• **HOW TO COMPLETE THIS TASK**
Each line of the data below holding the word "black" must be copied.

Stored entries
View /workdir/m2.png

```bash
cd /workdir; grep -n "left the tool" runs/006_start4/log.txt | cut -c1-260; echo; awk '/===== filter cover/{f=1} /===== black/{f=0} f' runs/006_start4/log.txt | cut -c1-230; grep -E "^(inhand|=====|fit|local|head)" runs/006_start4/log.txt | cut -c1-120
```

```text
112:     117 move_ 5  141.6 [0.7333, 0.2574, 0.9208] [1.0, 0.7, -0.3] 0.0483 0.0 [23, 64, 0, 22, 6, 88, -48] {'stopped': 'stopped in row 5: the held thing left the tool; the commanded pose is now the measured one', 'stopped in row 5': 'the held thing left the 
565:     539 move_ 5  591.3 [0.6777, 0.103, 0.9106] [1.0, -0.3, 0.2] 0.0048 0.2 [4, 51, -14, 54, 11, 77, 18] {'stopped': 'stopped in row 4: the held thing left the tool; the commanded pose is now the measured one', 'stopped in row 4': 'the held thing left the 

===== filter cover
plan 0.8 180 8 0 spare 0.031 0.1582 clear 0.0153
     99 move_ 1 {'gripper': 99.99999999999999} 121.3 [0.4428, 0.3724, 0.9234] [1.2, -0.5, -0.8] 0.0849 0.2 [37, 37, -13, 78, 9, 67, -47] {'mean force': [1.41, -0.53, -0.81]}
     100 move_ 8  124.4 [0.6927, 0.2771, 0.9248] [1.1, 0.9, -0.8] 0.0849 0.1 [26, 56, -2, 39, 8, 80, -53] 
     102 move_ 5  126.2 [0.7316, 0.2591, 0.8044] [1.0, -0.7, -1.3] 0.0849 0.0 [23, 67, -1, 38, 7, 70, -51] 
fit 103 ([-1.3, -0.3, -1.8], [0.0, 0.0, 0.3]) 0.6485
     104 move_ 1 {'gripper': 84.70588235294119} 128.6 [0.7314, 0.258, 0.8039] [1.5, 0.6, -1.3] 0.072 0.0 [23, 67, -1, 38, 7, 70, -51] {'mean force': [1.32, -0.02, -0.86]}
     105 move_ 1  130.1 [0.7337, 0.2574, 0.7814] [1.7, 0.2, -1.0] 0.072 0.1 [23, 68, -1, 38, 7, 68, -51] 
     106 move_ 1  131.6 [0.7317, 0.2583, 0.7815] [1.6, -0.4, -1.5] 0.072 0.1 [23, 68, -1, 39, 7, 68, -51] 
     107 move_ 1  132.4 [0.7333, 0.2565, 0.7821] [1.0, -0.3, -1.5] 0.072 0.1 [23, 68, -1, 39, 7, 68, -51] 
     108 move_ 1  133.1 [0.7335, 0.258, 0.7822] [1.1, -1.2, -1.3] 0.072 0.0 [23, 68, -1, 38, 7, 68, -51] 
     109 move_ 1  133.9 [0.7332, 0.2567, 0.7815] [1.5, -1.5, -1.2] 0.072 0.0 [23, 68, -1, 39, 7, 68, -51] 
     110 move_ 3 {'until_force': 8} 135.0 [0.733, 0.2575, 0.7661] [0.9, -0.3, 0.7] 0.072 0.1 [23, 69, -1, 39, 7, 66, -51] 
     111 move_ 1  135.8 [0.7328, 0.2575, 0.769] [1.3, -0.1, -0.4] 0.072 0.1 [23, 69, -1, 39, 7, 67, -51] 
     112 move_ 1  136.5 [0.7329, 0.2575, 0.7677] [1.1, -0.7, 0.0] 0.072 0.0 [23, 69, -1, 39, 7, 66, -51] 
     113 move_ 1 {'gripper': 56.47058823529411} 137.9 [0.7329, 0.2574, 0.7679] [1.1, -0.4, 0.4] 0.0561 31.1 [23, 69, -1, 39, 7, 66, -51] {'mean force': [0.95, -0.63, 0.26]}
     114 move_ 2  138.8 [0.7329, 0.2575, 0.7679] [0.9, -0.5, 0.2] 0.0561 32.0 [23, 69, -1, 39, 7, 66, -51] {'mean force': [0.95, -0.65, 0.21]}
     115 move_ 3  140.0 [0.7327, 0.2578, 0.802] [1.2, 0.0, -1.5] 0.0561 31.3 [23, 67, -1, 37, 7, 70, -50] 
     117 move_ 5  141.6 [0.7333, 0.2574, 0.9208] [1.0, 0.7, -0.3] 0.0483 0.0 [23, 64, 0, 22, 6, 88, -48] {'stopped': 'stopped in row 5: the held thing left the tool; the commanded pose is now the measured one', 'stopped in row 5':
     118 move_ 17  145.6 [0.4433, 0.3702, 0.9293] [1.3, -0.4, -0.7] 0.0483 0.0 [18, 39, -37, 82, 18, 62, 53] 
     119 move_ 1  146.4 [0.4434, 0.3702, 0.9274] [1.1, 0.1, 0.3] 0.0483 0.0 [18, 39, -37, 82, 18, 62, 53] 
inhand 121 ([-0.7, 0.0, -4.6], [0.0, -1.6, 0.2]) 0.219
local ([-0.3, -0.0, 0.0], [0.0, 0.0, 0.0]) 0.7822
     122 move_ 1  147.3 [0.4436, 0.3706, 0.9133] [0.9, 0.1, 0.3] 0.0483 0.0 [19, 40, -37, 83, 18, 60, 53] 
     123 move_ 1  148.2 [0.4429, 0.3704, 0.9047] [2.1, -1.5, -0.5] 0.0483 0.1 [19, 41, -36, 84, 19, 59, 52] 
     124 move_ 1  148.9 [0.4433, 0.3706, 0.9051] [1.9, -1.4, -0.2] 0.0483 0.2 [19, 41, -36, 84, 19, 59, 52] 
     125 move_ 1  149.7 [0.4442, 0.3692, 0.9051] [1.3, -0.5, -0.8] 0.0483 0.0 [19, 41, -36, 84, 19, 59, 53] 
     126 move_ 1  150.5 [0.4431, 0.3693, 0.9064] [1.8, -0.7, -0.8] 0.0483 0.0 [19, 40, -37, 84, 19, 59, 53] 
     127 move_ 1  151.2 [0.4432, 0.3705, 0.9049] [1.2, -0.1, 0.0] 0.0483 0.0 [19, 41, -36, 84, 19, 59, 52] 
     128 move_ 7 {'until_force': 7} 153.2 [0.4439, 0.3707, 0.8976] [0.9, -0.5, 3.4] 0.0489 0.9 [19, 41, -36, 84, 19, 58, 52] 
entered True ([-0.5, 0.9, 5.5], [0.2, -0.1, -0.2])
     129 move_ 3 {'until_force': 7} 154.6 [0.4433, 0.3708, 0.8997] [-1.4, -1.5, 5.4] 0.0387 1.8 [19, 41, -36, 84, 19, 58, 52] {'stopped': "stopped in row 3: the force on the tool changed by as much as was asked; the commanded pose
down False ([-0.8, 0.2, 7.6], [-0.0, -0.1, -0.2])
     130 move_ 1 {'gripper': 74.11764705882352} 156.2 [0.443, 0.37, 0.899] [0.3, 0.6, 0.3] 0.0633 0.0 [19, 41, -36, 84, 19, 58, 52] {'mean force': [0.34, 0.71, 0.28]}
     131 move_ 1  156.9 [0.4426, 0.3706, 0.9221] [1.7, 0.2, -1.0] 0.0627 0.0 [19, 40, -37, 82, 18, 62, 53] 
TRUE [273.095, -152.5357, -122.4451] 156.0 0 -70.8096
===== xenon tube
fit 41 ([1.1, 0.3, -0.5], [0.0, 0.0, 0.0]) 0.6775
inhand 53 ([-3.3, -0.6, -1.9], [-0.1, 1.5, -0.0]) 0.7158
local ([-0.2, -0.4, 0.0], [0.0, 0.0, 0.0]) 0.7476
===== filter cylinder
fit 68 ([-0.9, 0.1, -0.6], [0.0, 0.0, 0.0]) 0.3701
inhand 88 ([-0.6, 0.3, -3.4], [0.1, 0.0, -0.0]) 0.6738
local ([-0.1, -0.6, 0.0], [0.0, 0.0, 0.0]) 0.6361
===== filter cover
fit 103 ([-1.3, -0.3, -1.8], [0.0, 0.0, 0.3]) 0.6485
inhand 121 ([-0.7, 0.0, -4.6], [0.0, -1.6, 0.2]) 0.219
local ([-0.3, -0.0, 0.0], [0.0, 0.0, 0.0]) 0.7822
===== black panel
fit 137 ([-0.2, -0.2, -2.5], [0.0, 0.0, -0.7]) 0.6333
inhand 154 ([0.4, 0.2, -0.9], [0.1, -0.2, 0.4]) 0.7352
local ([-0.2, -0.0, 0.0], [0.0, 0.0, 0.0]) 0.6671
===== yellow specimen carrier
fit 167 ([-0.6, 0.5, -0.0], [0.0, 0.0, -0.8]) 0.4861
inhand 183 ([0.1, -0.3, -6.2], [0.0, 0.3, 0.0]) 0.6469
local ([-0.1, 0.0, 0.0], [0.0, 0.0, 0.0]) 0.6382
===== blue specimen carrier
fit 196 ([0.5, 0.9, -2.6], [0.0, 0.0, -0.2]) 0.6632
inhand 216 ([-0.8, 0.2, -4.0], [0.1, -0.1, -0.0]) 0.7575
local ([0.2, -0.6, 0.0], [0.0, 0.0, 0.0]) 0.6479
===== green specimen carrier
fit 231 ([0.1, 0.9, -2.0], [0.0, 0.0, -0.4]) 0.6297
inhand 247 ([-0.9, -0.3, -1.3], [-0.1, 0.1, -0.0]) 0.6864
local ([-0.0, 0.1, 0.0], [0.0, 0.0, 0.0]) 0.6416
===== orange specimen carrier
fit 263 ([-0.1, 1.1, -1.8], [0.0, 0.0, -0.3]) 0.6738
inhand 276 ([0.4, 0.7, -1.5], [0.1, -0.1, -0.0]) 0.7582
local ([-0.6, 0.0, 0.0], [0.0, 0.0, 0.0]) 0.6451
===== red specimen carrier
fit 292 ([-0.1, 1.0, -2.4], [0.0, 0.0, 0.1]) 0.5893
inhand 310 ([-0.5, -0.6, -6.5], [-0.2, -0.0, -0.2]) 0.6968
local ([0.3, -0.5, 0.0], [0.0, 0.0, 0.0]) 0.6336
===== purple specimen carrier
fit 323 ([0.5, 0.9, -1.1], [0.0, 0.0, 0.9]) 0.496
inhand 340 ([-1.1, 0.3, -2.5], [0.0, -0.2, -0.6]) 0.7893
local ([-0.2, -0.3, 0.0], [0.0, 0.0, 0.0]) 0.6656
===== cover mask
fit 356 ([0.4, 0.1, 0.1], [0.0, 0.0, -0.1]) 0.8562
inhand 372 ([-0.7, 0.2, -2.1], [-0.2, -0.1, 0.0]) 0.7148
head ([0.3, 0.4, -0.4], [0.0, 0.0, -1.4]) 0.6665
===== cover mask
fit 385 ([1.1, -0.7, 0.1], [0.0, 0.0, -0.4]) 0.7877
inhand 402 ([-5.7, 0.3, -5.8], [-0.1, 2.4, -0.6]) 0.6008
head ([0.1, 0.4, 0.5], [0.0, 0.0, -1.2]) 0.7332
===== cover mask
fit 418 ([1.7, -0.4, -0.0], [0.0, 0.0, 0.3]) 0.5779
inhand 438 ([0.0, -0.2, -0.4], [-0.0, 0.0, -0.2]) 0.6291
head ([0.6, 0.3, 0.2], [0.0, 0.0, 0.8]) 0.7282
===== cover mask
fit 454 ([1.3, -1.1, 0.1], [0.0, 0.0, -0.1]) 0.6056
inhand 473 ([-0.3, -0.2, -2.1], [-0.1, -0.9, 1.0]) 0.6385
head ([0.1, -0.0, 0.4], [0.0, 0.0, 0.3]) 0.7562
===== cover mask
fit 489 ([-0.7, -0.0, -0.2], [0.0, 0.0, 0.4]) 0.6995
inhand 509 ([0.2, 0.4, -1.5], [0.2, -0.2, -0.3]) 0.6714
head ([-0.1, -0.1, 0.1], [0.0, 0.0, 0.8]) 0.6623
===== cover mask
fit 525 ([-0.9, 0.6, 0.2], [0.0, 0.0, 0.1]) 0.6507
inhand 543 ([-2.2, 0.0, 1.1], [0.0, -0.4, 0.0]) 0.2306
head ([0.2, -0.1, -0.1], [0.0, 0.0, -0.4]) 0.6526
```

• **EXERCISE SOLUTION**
cd /workdir; grep -n "left the tool" runs/006_start4/log.txt | cut -c1-260; echo; awk '/===== filter cover/{f=1} /===== black/{f=0} f' runs/006_start4/log.txt | cut -c1-230; grep -E "^(inhand|=====|fit|local|head)" runs/006_start4/log.txt | cut -c1-120
===== black panel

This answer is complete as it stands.